Ohio firm works on Prudhoe pipe fix
The Associated Press
Problems with BP’s leaking pipeline at Prudhoe Bay, Alaska, have a northeast Ohio company working overtime to provide repair parts.
The Pipe Line Development Co. of Westlake, Ohio, known as PLIDCO, is shipping repair fittings by air to Alaska, said Kim Smith, PLIDCO’s director of marketing.
“We have been working two shifts about 20 to 22 hours a day,” Smith said. “We are looking to hire skilled welders and machinists immediately.”
BP, which operates the Alaska oil field, the nation’s largest, pledged to replace 16 miles of transit pipeline after discovering leaks and severe corrosion in the pipes.
BP said it would keep the western side of the oil field open, enabling it to funnel up to half its previous 400,000 barrels per day output.
BP needs 12 “split sleeves,” massive clamps that are used to repair leaks without shutting down the system, and four “weld end couplings” to connect lengths of undamaged pipe, PLIDCO sales manager Frank Castro said.
But manufacturing the split sleeves and end couplings normally takes up to a month because of the precision forming, welding, heat treating and machining involved.
So PLIDCO has been contacting its pipeline and oil company customers — over 100 around the world — in an effort to fill the order by borrowing any extra fittings from their warehouses.

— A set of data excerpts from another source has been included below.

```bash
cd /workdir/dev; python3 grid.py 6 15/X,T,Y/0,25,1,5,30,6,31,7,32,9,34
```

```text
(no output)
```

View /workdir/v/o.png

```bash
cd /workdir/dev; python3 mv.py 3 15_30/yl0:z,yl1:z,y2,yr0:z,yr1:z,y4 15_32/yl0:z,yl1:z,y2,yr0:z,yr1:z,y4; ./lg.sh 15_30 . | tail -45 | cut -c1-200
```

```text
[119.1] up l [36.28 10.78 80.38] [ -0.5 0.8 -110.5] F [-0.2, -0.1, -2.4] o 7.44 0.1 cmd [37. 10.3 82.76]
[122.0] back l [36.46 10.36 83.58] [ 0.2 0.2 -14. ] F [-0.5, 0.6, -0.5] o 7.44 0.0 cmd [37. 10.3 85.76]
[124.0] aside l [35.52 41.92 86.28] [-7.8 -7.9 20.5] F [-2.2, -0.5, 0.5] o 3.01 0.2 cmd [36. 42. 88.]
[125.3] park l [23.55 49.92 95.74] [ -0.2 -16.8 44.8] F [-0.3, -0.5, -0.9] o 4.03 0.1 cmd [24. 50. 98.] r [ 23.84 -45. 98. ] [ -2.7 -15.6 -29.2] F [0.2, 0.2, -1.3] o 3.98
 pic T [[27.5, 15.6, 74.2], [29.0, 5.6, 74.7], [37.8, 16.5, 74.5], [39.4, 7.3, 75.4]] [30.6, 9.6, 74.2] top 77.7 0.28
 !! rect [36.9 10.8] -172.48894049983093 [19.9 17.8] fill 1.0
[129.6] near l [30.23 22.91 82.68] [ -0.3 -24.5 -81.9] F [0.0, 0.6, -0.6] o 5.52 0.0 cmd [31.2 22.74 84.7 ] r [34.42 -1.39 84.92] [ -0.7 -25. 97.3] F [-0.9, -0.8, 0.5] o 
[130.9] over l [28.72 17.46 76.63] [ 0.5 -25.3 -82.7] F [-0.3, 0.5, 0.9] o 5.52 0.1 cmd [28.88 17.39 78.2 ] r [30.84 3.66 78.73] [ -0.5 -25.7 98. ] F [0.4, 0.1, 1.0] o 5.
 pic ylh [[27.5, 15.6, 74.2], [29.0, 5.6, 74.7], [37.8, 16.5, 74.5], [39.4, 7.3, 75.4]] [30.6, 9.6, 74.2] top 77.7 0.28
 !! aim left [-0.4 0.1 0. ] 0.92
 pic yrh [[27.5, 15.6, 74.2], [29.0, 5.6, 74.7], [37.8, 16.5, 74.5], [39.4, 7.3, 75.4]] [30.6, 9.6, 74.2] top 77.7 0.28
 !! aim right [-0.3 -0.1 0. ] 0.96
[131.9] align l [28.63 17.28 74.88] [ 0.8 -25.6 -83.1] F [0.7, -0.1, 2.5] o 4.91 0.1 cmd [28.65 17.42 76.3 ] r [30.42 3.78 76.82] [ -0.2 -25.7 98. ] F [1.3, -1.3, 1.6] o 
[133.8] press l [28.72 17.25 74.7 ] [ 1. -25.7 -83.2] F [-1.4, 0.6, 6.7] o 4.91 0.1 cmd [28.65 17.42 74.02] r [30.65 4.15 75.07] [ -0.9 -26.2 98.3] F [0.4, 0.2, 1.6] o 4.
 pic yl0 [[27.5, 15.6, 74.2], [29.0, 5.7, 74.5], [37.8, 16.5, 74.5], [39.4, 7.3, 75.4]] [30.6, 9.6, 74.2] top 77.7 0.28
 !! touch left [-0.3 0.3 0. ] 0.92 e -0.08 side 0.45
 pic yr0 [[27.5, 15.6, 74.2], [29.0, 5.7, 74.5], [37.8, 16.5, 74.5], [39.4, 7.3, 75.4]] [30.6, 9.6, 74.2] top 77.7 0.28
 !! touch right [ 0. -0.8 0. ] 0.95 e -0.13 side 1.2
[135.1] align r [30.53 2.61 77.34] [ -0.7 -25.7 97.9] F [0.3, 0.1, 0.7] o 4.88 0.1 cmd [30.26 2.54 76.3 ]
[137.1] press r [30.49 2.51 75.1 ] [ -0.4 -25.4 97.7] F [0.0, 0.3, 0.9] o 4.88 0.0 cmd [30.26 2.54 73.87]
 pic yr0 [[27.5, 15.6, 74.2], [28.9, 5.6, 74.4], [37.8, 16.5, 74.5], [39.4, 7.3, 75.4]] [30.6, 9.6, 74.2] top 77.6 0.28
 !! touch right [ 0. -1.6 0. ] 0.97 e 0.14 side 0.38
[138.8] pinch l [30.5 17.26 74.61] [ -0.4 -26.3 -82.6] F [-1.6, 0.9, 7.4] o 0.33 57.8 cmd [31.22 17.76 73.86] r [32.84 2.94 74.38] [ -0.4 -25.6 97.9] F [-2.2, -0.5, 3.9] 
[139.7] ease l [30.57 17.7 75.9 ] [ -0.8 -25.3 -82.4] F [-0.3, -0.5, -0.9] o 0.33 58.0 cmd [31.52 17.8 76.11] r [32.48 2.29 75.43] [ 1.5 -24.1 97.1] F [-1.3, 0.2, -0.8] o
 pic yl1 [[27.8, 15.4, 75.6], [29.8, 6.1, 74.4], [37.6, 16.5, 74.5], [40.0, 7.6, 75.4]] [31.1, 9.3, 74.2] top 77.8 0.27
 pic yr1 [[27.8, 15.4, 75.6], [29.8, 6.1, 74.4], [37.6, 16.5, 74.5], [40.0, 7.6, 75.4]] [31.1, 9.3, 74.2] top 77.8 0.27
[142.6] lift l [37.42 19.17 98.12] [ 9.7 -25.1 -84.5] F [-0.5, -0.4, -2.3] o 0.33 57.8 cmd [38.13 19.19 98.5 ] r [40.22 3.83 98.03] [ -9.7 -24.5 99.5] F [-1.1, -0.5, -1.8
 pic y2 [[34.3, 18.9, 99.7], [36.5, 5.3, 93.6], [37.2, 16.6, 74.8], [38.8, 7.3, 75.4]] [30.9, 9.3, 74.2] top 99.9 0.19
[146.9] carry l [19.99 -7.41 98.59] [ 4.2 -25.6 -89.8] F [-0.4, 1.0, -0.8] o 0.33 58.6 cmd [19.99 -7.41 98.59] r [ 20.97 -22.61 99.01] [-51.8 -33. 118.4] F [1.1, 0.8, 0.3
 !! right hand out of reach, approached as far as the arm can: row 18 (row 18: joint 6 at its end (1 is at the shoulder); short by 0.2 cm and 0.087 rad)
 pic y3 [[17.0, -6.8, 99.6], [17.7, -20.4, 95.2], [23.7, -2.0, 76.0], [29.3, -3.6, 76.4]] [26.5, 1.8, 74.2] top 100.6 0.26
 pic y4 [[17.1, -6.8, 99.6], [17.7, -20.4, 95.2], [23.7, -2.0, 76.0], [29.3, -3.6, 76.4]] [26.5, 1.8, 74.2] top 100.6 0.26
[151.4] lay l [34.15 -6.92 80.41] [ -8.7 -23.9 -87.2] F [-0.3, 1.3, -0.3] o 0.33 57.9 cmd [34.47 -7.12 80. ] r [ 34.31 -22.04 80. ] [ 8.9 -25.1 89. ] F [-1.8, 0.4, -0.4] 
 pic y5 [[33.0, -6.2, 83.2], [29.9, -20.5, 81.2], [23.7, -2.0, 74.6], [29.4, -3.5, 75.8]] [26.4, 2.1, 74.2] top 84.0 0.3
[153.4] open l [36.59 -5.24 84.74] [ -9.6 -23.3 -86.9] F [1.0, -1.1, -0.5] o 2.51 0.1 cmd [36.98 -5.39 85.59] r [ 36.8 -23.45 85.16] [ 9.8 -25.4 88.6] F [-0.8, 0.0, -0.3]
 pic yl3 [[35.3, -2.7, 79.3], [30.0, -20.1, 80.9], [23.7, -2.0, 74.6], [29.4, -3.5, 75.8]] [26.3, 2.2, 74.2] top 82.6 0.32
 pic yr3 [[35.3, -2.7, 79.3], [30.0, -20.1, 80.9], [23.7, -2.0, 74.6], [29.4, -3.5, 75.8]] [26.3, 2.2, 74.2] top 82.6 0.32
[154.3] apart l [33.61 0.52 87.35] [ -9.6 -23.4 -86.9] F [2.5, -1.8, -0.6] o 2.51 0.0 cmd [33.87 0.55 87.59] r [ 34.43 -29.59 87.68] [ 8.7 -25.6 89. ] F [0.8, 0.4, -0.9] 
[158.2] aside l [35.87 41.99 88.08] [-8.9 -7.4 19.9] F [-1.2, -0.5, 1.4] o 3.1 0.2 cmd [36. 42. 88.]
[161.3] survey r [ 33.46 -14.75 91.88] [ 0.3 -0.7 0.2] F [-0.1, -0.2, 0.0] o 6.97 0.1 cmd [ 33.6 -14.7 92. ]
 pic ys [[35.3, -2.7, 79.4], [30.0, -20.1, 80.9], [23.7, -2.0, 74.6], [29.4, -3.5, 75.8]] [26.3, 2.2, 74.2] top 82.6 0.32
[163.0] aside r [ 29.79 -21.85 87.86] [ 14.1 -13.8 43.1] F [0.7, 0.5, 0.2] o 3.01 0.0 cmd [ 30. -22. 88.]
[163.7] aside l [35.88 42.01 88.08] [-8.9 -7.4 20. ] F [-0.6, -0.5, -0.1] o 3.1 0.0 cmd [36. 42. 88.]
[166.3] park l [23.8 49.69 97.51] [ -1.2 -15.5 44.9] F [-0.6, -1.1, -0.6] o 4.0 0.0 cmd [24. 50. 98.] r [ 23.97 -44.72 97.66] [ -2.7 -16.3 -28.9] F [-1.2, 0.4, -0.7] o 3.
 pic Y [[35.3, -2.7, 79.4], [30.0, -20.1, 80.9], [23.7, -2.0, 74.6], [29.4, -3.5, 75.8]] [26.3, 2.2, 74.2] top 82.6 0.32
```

“Most of the companies do have stock on hand as an insurance item,” said Castro.
The plan is to reduce the manufacturing time with the overtime and expansion of the work force, which now numbers only 75 at the family owned company.
The repair sleeves are cold rolled from 2-inch-thick, pressure-vessel-quality plate steel, welded, X-rayed and machined. The 34-inch diameter models weigh 980 pounds, and the 30-inch units weigh 875 pounds.